The perfectly clear successor doctrine

A new employer which takes over a business with a unionized workforce, operates the business in a substantially unchanged form and retains a majority of the bargaining unit’s workforce is a successor employer.  In the case of NLRB v Burns Security Services, Inc, the Supreme Court held that generally, the successor employer is free to set the initial terms and conditions of employment of the bargaining unit’s workforce prior to negotiating with the union under the collective bargaining agreement (CBA).

An exception to the general rule applies if it is perfectly clear that the new employer will retain all or substantially all of the employees in a bargaining unit.  Under the “perfectly clear exception” a successor employer forfeits its Burns right to set the initial terms of employment. Instead, the successor must negotiate the initial terms of employment with the union while honoring the terms of the CBA negotiated by the predecessor employer.
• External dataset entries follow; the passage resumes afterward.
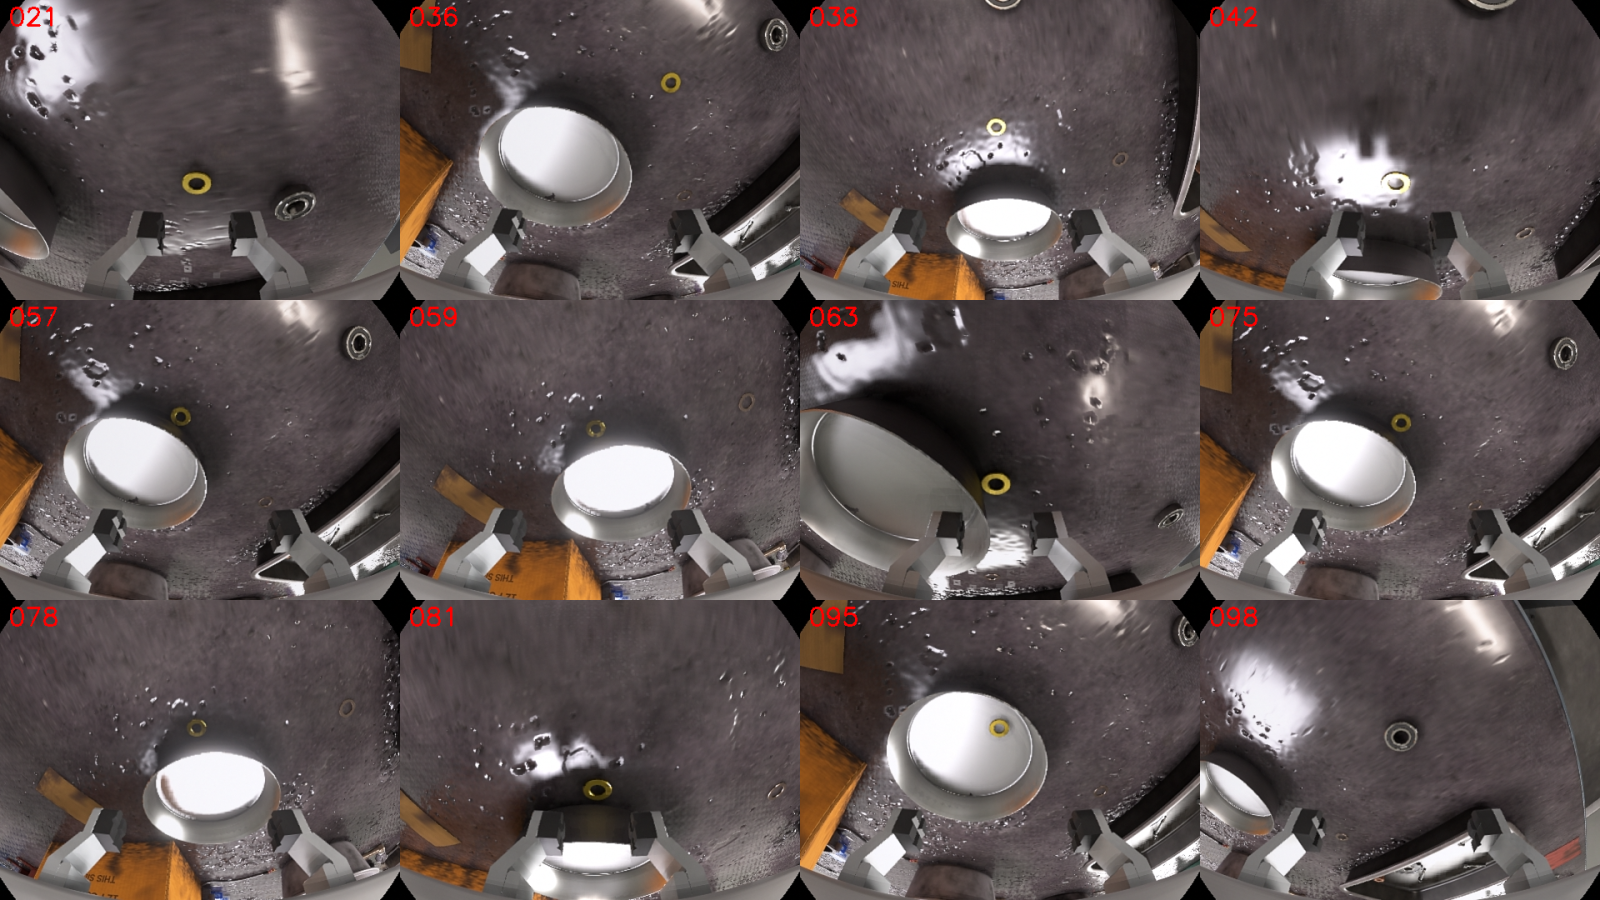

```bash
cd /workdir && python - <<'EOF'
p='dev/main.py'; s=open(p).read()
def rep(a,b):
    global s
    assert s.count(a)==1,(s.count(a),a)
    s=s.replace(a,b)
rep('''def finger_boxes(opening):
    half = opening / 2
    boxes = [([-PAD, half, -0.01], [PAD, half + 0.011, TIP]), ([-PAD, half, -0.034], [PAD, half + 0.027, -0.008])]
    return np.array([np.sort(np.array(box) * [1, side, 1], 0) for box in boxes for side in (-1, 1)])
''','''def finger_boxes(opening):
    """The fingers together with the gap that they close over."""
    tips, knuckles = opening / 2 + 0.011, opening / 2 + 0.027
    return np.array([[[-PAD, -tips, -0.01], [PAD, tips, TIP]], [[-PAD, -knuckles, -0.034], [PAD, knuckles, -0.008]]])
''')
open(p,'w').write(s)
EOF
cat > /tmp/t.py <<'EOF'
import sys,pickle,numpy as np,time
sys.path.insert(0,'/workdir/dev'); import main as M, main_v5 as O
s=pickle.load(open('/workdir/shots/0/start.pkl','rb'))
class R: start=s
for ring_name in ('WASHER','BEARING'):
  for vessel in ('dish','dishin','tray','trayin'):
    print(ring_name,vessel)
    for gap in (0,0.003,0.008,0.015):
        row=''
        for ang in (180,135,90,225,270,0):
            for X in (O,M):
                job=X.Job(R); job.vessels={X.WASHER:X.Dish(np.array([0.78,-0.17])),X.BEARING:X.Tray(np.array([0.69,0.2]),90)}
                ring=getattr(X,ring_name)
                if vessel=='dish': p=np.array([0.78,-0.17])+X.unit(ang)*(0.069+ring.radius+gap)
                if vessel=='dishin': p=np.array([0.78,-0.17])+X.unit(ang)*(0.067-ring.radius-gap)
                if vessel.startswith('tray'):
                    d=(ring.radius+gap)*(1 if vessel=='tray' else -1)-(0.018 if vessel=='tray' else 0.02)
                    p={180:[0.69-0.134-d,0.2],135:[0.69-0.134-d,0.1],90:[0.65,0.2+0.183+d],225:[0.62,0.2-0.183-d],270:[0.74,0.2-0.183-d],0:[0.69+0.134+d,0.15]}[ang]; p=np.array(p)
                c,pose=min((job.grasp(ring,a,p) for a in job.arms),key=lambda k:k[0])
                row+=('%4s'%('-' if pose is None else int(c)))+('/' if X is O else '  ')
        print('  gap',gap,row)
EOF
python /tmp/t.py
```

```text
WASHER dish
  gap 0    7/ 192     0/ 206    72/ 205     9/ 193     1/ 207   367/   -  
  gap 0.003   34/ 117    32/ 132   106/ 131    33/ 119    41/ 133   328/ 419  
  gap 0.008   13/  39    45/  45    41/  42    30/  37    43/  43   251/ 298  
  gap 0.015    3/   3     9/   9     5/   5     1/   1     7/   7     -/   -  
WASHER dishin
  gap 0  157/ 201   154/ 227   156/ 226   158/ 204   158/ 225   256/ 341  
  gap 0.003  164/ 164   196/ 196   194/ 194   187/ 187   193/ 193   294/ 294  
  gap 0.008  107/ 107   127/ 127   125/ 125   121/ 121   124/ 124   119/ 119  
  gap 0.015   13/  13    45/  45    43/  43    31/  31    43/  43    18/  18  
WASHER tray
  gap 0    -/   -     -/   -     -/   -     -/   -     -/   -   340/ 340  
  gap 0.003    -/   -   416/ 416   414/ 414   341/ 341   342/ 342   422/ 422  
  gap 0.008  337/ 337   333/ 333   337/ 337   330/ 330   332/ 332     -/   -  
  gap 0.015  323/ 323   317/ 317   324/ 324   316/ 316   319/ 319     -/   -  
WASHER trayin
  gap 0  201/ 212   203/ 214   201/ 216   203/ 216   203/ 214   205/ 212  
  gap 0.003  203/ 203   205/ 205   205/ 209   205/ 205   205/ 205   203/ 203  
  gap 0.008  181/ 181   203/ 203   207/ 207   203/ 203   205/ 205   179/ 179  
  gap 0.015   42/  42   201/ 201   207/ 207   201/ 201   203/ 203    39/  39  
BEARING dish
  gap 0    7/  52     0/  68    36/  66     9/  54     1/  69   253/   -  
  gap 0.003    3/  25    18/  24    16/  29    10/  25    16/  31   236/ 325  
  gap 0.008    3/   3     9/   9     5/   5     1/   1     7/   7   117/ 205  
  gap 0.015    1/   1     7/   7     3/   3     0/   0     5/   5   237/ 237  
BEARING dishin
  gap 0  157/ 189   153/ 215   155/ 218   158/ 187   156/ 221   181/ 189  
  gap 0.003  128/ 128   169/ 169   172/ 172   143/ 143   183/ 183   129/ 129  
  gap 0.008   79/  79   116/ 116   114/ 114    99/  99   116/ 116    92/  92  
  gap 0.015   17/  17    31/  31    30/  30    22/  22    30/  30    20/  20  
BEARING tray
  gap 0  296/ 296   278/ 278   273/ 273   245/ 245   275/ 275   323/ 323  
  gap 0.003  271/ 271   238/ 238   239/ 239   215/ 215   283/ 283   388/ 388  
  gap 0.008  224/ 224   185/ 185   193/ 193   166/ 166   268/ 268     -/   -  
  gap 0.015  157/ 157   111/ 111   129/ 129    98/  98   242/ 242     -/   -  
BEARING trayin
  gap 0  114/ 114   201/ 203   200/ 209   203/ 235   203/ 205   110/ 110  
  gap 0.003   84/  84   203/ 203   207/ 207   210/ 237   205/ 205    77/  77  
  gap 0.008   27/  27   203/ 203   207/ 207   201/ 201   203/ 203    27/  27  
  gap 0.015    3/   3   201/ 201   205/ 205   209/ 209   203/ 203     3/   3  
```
The perfectly clear exception will be imposed on a successor employer in two instances: if the successor either actively or tacitly misleads employees into believing that all the bargaining unit’s employees will be retained without a change in the terms and conditions of employment, or the successor fails to clearly announce its intention to establish a new set of employment terms prior to inviting the former employees to accept employment.

Ridgewood successor employer misleads employees and engages in discriminatory hiring practices

Ridgewood Health Care Center (Ridgewood) is a skilled nursing home that had been operated by Preferred Health Holdings II, LLC (Preferred) with a unit of the workforce covered by a CBA.  Ridgewood Health Care Center, Inc. (RHCC), which had leased the Ridgewood facility to Preferred, terminated the lease and assumed operations of the Ridgewood nursing home along with a management company, Ridgewood Health Services (RHS).

RHS originally informed Preferred’s employees that it would hire 99.9% of the current employees, that wages and benefits would stay essentially the same, and that it would honor the CBA.  RHS subsequently refused to recognize the union, made statements evidencing a discriminatory animus toward the union, and engaged in a discriminatory hiring scheme to prevent the union from maintaining majority status.  The scheme resulted in the employment of 49 Preferred employees and 52 new employees.

 The NLRB ALJ concluded that that RHCC and RHS were a single employer, successor employer and a perfectly clear employer. In his decision, the ALJ recounted in exhaustive detail the discriminatory hiring practices and facts that evidenced an anti-union animus and a scheme to deprive the union of majority status in order to circumvent negotiations with the union. The evidence presented established that the successor employer not only misclassified new employees to deflate the union’s majority but discriminatorily denied employment to four predecessor employees. Denial of employment to the four employees was just enough to deprive the union of majority status. Consequently, the ALJ held that RHS was a perfectly clear successor employer with an obligation to recognize and bargain with the union prior to setting different initial terms of employment for the bargaining unit employees.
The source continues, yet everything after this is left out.